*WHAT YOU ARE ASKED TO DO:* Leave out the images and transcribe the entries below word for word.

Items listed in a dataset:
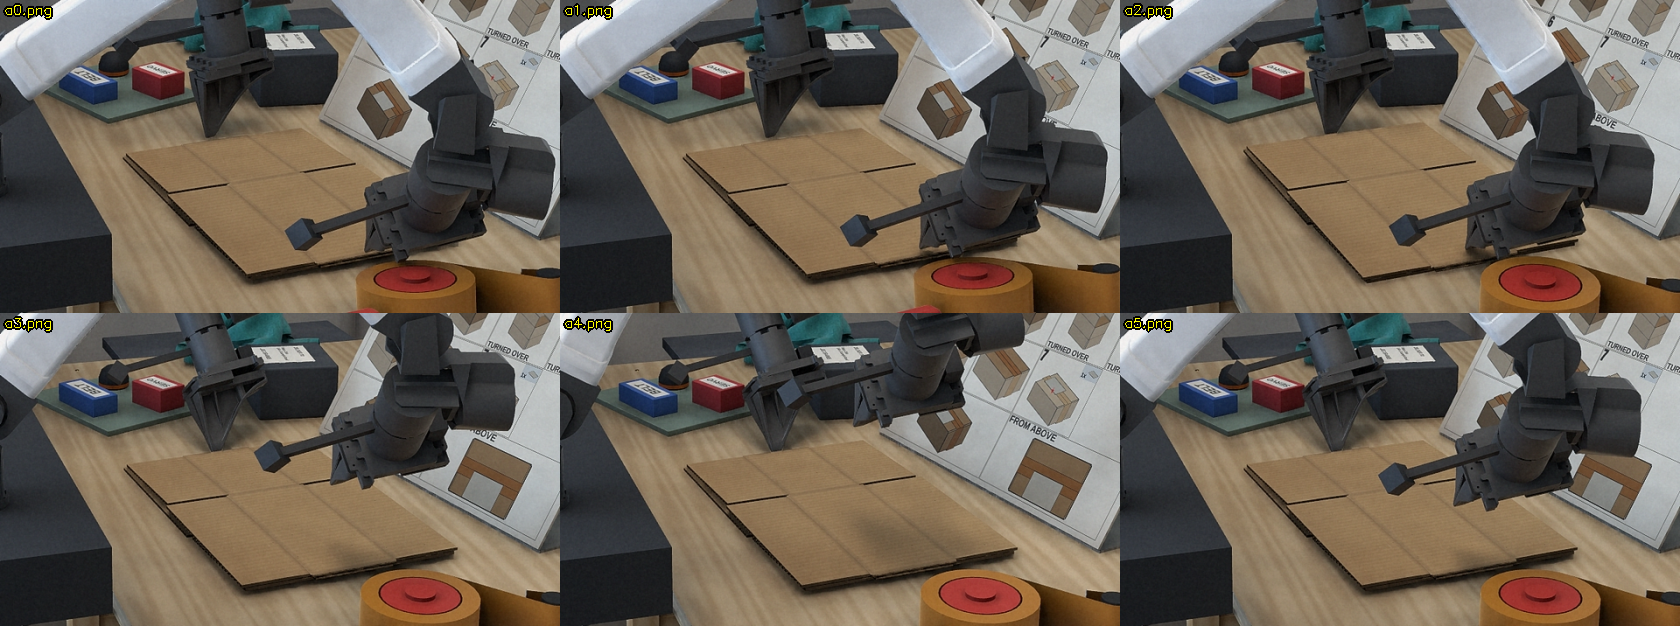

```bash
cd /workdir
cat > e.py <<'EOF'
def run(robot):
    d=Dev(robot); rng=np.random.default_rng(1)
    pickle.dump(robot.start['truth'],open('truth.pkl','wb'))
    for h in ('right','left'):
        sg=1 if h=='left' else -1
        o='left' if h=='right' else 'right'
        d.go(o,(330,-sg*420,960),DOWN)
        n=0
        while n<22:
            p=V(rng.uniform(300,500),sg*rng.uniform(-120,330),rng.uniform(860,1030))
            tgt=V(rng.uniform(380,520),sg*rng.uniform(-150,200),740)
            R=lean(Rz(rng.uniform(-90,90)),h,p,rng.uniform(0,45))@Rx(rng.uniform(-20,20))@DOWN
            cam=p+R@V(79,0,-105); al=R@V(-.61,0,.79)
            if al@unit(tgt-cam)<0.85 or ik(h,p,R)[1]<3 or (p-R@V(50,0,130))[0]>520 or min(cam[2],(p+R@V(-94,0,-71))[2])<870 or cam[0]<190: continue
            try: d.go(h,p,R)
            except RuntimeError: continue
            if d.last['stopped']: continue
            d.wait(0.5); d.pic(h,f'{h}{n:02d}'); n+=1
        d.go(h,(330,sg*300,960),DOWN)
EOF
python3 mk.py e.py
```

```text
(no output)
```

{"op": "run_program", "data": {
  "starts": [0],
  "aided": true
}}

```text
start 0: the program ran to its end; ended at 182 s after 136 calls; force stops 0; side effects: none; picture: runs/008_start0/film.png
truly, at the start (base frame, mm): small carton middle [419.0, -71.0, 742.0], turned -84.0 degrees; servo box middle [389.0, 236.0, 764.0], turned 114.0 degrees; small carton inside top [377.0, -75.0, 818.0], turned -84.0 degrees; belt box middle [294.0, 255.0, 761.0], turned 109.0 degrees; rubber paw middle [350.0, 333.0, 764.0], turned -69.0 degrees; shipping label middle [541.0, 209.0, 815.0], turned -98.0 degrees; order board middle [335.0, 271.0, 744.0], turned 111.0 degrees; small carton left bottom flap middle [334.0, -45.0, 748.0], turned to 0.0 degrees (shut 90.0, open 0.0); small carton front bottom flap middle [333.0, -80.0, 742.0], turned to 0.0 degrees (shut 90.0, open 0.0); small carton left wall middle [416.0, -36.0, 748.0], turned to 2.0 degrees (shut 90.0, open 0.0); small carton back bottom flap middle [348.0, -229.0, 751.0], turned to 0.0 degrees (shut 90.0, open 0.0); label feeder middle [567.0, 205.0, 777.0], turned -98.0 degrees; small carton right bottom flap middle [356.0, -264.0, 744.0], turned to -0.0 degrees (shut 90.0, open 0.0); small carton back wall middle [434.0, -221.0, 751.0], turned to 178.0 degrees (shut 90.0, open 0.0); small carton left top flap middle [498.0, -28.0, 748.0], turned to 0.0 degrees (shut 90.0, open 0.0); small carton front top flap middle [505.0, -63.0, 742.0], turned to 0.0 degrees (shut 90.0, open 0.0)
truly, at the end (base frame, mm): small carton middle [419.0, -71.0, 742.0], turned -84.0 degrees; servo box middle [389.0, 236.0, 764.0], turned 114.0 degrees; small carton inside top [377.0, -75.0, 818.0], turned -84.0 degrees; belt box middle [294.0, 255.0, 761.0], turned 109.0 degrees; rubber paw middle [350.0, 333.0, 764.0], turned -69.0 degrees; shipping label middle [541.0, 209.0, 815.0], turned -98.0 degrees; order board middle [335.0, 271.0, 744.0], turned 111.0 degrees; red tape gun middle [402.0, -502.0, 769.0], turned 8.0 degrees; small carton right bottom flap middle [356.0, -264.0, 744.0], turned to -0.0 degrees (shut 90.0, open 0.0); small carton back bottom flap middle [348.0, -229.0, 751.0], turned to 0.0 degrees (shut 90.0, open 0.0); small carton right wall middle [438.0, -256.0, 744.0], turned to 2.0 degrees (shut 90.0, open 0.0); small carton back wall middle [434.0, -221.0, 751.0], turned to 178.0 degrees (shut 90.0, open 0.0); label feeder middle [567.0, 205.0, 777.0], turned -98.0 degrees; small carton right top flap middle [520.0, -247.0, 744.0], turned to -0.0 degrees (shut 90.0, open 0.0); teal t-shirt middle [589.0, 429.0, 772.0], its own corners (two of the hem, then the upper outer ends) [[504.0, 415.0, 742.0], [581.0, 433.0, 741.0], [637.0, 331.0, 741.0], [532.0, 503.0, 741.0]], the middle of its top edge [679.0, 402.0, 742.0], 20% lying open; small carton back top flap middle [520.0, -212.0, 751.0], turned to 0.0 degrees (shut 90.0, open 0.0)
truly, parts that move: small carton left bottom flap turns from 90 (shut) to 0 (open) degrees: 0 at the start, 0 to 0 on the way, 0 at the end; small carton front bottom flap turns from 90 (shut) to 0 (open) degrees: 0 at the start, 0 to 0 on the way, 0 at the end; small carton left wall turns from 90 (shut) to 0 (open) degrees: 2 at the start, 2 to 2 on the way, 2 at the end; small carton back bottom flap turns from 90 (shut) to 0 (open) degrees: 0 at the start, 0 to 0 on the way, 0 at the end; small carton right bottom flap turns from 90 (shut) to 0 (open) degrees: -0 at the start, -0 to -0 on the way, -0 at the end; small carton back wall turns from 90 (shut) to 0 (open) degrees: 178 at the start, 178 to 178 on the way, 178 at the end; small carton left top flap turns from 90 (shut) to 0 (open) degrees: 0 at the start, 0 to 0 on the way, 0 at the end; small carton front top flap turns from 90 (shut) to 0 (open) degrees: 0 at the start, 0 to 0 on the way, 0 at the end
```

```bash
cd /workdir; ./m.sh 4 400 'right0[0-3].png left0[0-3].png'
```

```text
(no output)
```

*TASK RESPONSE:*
```bash
cd /workdir
cat > e.py <<'EOF'
def run(robot):
    d=Dev(robot); rng=np.random.default_rng(1)
    pickle.dump(robot.start['truth'],open('truth.pkl','wb'))
    for h in ('right','left'):
        sg=1 if h=='left' else -1
        o='left' if h=='right' else 'right'
        d.go(o,(330,-sg*420,960),DOWN)
        n=0
        while n<22:
            p=V(rng.uniform(300,500),sg*rng.uniform(-120,330),rng.uniform(860,1030))
            tgt=V(rng.uniform(380,520),sg*rng.uniform(-150,200),740)
            R=lean(Rz(rng.uniform(-90,90)),h,p,rng.uniform(0,45))@Rx(rng.uniform(-20,20))@DOWN
            cam=p+R@V(79,0,-105); al=R@V(-.61,0,.79)
            if al@unit(tgt-cam)<0.85 or ik(h,p,R)[1]<3 or (p-R@V(50,0,130))[0]>520 or min(cam[2],(p+R@V(-94,0,-71))[2])<870 or cam[0]<190: continue
            try: d.go(h,p,R)
            except RuntimeError: continue
            if d.last['stopped']: continue
            d.wait(0.5); d.pic(h,f'{h}{n:02d}'); n+=1
        d.go(h,(330,sg*300,960),DOWN)
EOF
python3 mk.py e.py
```

```text
(no output)
```

{"op": "run_program", "data": {
  "starts": [0],
  "aided": true
}}

```text
start 0: the program ran to its end; ended at 182 s after 136 calls; force stops 0; side effects: none; picture: runs/008_start0/film.png
truly, at the start (base frame, mm): small carton middle [419.0, -71.0, 742.0], turned -84.0 degrees; servo box middle [389.0, 236.0, 764.0], turned 114.0 degrees; small carton inside top [377.0, -75.0, 818.0], turned -84.0 degrees; belt box middle [294.0, 255.0, 761.0], turned 109.0 degrees; rubber paw middle [350.0, 333.0, 764.0], turned -69.0 degrees; shipping label middle [541.0, 209.0, 815.0], turned -98.0 degrees; order board middle [335.0, 271.0, 744.0], turned 111.0 degrees; small carton left bottom flap middle [334.0, -45.0, 748.0], turned to 0.0 degrees (shut 90.0, open 0.0); small carton front bottom flap middle [333.0, -80.0, 742.0], turned to 0.0 degrees (shut 90.0, open 0.0); small carton left wall middle [416.0, -36.0, 748.0], turned to 2.0 degrees (shut 90.0, open 0.0); small carton back bottom flap middle [348.0, -229.0, 751.0], turned to 0.0 degrees (shut 90.0, open 0.0); label feeder middle [567.0, 205.0, 777.0], turned -98.0 degrees; small carton right bottom flap middle [356.0, -264.0, 744.0], turned to -0.0 degrees (shut 90.0, open 0.0); small carton back wall middle [434.0, -221.0, 751.0], turned to 178.0 degrees (shut 90.0, open 0.0); small carton left top flap middle [498.0, -28.0, 748.0], turned to 0.0 degrees (shut 90.0, open 0.0); small carton front top flap middle [505.0, -63.0, 742.0], turned to 0.0 degrees (shut 90.0, open 0.0)
truly, at the end (base frame, mm): small carton middle [419.0, -71.0, 742.0], turned -84.0 degrees; servo box middle [389.0, 236.0, 764.0], turned 114.0 degrees; small carton inside top [377.0, -75.0, 818.0], turned -84.0 degrees; belt box middle [294.0, 255.0, 761.0], turned 109.0 degrees; rubber paw middle [350.0, 333.0, 764.0], turned -69.0 degrees; shipping label middle [541.0, 209.0, 815.0], turned -98.0 degrees; order board middle [335.0, 271.0, 744.0], turned 111.0 degrees; red tape gun middle [402.0, -502.0, 769.0], turned 8.0 degrees; small carton right bottom flap middle [356.0, -264.0, 744.0], turned to -0.0 degrees (shut 90.0, open 0.0); small carton back bottom flap middle [348.0, -229.0, 751.0], turned to 0.0 degrees (shut 90.0, open 0.0); small carton right wall middle [438.0, -256.0, 744.0], turned to 2.0 degrees (shut 90.0, open 0.0); small carton back wall middle [434.0, -221.0, 751.0], turned to 178.0 degrees (shut 90.0, open 0.0); label feeder middle [567.0, 205.0, 777.0], turned -98.0 degrees; small carton right top flap middle [520.0, -247.0, 744.0], turned to -0.0 degrees (shut 90.0, open 0.0); teal t-shirt middle [589.0, 429.0, 772.0], its own corners (two of the hem, then the upper outer ends) [[504.0, 415.0, 742.0], [581.0, 433.0, 741.0], [637.0, 331.0, 741.0], [532.0, 503.0, 741.0]], the middle of its top edge [679.0, 402.0, 742.0], 20% lying open; small carton back top flap middle [520.0, -212.0, 751.0], turned to 0.0 degrees (shut 90.0, open 0.0)
truly, parts that move: small carton left bottom flap turns from 90 (shut) to 0 (open) degrees: 0 at the start, 0 to 0 on the way, 0 at the end; small carton front bottom flap turns from 90 (shut) to 0 (open) degrees: 0 at the start, 0 to 0 on the way, 0 at the end; small carton left wall turns from 90 (shut) to 0 (open) degrees: 2 at the start, 2 to 2 on the way, 2 at the end; small carton back bottom flap turns from 90 (shut) to 0 (open) degrees: 0 at the start, 0 to 0 on the way, 0 at the end; small carton right bottom flap turns from 90 (shut) to 0 (open) degrees: -0 at the start, -0 to -0 on the way, -0 at the end; small carton back wall turns from 90 (shut) to 0 (open) degrees: 178 at the start, 178 to 178 on the way, 178 at the end; small carton left top flap turns from 90 (shut) to 0 (open) degrees: 0 at the start, 0 to 0 on the way, 0 at the end; small carton front top flap turns from 90 (shut) to 0 (open) degrees: 0 at the start, 0 to 0 on the way, 0 at the end
```

```bash
cd /workdir; ./m.sh 4 400 'right0[0-3].png left0[0-3].png'
```

```text
(no output)
```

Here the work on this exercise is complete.